Peça a peça, monta-se lentamente o espetáculo com que as elites dominantes do país pretendem anestesiar o eleitorado. É um estratagema conhecido, e agora o posto central no picadeiro está reservado ao ministro da Fazenda. O qual, reconheça-se, parece muito à vontade no papel.
Final melancólico para um governo nascido das lutas memoráveis do impeachment. Patético ocaso para uma coalizão que, podendo servir ao país e a seu povo, deixou-se escravizar pelas mesmas forças políticas e econômicas que elegeram Fernando Collor e o sustentaram até quando lhes foi possível.
Papel triste, o que o PSDB parece reservar para si. Evita aliar-se ao campo popular e prefere apresentar-se como o pólo reaglutinador de uma elite cuja única aspiração é o continuísmo. Esta é a medula da candidatura Fernando Henrique Cardoso à Presidência. Esta é a essência do plano econômico.
Plano? Um artifício destinado somente a remover o componente inercial da inflação, ou seja maquiá-la, pois vivemos numa sociedade indexada. Assim, logo teremos a tal inflação "baixa", a ser apresentada pelo ministro-candidato como seu principal trunfo de campanha.
Quem estiver atento notará, porém, que os preços em URV (dólar) terão sofrido uma aceleração, como já revelam as primeiras pesquisas. Aliás, entre os problemas mais graves que se colocam no caminho do ministro-candidato está a ganância de seus potenciais aliados, um empresariado que não contém a gula nem mesmo quando estão ameaçados os interesses maiores...
Bem que Fernando Henrique se esforça para evitar contratempos. Permitiu aumentos astronômicos de preços nos últimos meses e, ao amarrar o plano, sancionou o achatamento salarial. Garantiu assim aos chamados "agentes econômicos" uma margem de lucro que lhes aplaque o apetite e faça a mágica durar até as eleições. Vai funcionar?
Depois da tragédia do Cruzado (quando se lançou mão de um artifício semelhante para impedir que o povo consumasse nas urnas as vitórias conquistadas nas ruas com as Diretas-Já), é insensato crer que o cidadão consciente possa cair pela segunda vez na mesma esparrela.
Se forem mantidos os prazos de desincompatibilização, resta ao ministro-candidato pouco menos de um mês para refletir.
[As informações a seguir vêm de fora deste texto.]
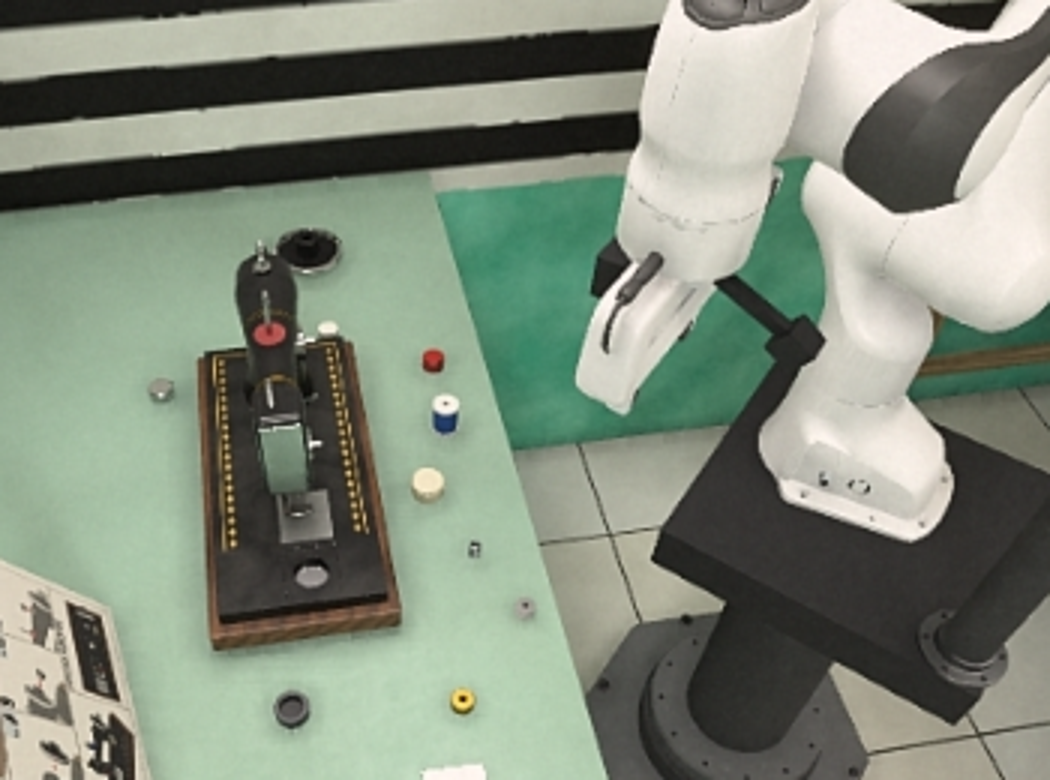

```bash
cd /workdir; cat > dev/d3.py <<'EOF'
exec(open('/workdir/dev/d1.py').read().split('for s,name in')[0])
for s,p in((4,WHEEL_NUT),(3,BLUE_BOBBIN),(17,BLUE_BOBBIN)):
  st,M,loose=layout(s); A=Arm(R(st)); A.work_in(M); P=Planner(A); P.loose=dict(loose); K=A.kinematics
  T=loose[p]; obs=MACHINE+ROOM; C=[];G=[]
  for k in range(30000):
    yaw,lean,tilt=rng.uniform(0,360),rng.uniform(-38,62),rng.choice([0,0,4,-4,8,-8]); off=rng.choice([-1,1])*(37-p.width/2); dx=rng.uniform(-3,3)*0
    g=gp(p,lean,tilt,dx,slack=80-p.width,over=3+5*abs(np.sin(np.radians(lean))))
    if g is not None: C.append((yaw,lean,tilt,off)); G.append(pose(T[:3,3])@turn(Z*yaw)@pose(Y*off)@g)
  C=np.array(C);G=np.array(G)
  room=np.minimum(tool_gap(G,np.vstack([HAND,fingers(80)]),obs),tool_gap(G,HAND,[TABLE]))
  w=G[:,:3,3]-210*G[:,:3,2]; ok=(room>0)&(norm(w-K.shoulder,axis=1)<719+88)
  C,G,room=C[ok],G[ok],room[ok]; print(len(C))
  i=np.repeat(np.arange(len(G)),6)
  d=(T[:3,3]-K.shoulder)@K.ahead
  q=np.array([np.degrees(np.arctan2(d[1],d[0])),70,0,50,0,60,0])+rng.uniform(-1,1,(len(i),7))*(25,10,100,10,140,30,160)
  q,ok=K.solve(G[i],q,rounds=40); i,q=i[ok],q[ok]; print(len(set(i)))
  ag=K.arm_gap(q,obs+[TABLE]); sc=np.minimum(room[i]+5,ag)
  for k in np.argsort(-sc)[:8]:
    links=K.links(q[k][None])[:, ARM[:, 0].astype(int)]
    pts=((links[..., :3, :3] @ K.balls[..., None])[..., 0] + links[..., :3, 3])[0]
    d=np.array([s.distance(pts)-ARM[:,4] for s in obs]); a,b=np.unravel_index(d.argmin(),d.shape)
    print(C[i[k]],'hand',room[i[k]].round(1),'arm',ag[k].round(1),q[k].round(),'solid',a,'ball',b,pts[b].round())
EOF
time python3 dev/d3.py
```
Tempo suficiente para escapar de ser dominado por ambições ilusórias.
O dilema está posto. Fernando Henrique ainda pode deixar sua marca como o político que tornou possível a superação democrática de um período conturbado da história nacional. Mas pode também ser arrastado a uma aventura eleitoral conservadora, que representará a negação de sua biografia.
A escolha é dele.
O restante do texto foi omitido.